Brown’s solar panel and battery system was keeping her power on. She’d prepared for a night like this. “Call everybody,” she told the neighbor.

Soon around 15 “neighbors and neighbors’ neighbors” were inside Brown’s three-bedroom, 1 1/2-bath home in Northeast Houston. They charged phones, cooked, and showered before work and school. Some slept over.

“There were people sleeping everywhere,” said Brown, 75. She was happy to be “a port in a storm,” despite one downside: “They ate all my snacks.”

Brown’s house is a “hub home,” one of seven in a Northeast Houston pilot program meant to create emergency safe havens — not at shelters or community centers, but inside neighbors’ houses.

The idea was a grassroots response to decades of community disinvestment and neglect that got neighbors talking about what they could do to be ready for extreme weather and power outages.

“It’s us helping us,” said Brown.

The project was set to reach 30 more homes, until the Environmental Protection Agency in August canceled the $7 billion Solar for All program which would have funded its expansion. Harris County, which includes Houston, is now a plaintiff in one of multiple lawsuits over the cancellation.

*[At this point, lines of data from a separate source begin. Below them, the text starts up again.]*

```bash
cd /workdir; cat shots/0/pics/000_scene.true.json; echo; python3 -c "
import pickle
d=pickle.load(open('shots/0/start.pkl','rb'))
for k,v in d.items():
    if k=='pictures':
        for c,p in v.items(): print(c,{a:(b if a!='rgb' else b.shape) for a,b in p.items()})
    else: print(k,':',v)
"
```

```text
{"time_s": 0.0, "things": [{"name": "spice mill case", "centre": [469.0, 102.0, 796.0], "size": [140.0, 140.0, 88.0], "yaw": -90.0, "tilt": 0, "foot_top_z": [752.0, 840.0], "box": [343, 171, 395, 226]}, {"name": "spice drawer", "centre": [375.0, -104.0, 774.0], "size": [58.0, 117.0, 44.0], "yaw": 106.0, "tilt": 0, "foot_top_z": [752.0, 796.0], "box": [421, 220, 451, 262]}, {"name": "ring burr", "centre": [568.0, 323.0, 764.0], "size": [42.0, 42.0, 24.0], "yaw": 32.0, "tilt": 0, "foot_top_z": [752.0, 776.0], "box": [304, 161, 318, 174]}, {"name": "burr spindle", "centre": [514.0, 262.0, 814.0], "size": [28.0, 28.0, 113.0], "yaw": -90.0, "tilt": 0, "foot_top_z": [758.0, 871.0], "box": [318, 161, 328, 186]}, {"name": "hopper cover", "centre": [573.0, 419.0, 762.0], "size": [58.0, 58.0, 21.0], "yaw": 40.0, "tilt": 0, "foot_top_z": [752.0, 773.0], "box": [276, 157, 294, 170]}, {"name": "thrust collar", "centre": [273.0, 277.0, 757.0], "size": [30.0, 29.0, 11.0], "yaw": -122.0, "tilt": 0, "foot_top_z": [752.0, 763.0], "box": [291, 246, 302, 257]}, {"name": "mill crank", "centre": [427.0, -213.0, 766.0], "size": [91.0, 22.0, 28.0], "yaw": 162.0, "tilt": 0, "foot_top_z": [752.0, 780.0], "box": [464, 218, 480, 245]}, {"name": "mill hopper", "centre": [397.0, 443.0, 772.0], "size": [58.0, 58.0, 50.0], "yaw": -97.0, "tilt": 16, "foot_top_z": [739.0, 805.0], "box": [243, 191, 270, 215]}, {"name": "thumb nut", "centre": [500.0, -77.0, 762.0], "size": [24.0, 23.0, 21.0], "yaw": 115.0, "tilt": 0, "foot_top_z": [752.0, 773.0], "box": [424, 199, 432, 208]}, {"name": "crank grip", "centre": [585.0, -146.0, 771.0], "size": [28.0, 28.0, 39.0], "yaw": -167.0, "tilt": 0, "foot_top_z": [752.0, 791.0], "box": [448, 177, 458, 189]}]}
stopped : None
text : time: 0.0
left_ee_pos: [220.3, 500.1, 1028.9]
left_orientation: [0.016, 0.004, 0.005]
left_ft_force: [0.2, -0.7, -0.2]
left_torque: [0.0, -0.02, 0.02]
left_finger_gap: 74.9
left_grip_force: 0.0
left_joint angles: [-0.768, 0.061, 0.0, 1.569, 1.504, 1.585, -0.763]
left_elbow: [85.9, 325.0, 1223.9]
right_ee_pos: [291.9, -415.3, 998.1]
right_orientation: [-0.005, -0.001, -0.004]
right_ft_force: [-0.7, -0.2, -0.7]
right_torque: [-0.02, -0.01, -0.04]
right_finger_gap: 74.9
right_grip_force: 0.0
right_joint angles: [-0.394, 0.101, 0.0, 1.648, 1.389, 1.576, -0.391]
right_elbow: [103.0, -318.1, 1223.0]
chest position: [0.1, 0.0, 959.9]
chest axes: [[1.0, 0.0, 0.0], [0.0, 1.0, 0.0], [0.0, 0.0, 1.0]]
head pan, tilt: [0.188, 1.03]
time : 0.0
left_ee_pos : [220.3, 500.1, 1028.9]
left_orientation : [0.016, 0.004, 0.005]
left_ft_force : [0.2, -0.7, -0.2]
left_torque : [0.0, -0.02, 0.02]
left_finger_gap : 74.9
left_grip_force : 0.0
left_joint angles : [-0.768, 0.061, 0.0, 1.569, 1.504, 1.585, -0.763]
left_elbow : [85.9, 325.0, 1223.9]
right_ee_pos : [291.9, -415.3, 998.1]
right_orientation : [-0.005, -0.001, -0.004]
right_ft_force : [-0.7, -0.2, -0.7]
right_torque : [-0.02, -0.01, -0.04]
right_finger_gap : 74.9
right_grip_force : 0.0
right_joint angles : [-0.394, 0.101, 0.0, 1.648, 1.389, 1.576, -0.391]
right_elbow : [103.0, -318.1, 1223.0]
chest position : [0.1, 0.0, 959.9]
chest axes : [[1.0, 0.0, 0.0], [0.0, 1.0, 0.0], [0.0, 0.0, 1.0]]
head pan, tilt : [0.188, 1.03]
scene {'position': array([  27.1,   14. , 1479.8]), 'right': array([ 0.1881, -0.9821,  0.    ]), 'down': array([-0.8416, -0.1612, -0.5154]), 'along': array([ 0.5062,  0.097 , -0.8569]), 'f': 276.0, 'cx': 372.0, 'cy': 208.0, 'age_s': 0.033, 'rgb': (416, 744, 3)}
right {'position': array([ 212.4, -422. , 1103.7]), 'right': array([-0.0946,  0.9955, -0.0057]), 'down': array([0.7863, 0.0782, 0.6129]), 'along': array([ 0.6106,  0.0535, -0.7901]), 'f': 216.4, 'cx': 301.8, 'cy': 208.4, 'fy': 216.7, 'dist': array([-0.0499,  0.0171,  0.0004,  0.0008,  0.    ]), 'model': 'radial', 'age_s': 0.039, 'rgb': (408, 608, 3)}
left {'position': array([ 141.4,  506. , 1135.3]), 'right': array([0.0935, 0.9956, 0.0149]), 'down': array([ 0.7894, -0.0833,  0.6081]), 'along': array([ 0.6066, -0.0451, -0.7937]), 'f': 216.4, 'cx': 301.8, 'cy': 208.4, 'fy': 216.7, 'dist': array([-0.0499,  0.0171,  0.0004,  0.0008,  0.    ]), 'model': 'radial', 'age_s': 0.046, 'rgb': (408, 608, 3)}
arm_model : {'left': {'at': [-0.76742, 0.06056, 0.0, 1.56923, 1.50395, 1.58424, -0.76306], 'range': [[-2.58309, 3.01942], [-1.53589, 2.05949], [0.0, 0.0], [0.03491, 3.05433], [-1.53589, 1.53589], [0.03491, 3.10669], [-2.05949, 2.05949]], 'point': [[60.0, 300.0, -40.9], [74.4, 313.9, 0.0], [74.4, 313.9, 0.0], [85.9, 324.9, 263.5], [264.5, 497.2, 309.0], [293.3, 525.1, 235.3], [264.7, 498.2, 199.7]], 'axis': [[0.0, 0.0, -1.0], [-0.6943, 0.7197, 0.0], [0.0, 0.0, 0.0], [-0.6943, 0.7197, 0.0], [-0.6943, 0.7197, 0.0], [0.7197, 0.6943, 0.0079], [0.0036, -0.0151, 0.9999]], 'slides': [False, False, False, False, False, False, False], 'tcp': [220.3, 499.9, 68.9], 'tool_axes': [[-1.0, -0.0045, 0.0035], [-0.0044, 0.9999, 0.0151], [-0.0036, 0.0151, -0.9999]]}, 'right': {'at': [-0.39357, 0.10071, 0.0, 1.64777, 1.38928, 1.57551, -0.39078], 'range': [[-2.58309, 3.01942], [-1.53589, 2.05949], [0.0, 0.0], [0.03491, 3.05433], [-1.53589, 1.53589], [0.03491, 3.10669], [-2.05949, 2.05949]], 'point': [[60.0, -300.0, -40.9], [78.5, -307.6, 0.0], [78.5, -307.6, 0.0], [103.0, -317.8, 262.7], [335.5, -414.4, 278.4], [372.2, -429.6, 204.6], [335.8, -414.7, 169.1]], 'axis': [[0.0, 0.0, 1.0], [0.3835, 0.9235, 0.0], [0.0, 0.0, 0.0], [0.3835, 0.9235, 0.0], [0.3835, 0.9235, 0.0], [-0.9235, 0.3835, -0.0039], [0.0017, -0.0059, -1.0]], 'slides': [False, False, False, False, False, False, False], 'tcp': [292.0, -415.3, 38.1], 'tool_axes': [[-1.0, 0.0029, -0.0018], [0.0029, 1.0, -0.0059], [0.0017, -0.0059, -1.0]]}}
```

People involved with the program acknowledge hub homes are unconventional — requiring trust and community cooperation and impacting fewer people than a larger resilience center.

But they also say they’re effective in creating pockets of preparedness in communities confronting more extreme weather but lacking resources to do more.

“It was a way to increase resilience in those neighborhoods that are often forgotten,” said Sam Silerio, Texas program director at Solar United Neighbors, one of the nonprofits involved with the pilot program which is also suing over the cuts.

The hub homes idea started after Winter Storm Uri in 2021, when freezing temperatures crippled Texas’ power grid for five days and led to 246 storm-related deaths, according to the Texas Department of Health Services.

Power loss contributed to many of the deaths, as people with health conditions couldn’t refrigerate medicines or run life-sustaining medical devices. Nineteen people died from carbon monoxide poisoning from improperly using generators and grills to stay warm.

“We were like, ‘Shoot, power grid failure is a serious thing that we are not prepared for’,” said Becky Selle, co-director of disaster preparedness, organizing, and operations at West Street Recovery, a Northeast Houston nonprofit founded after Hurricane Harvey in 2017.

WSR bought some generators for residents willing to share the resource. Brown, who almost froze to death herself in Uri, stepped up.

WSR added more supplies to the hubs, like life jackets and kayaks for flood evacuations, and held preparedness trainings for members.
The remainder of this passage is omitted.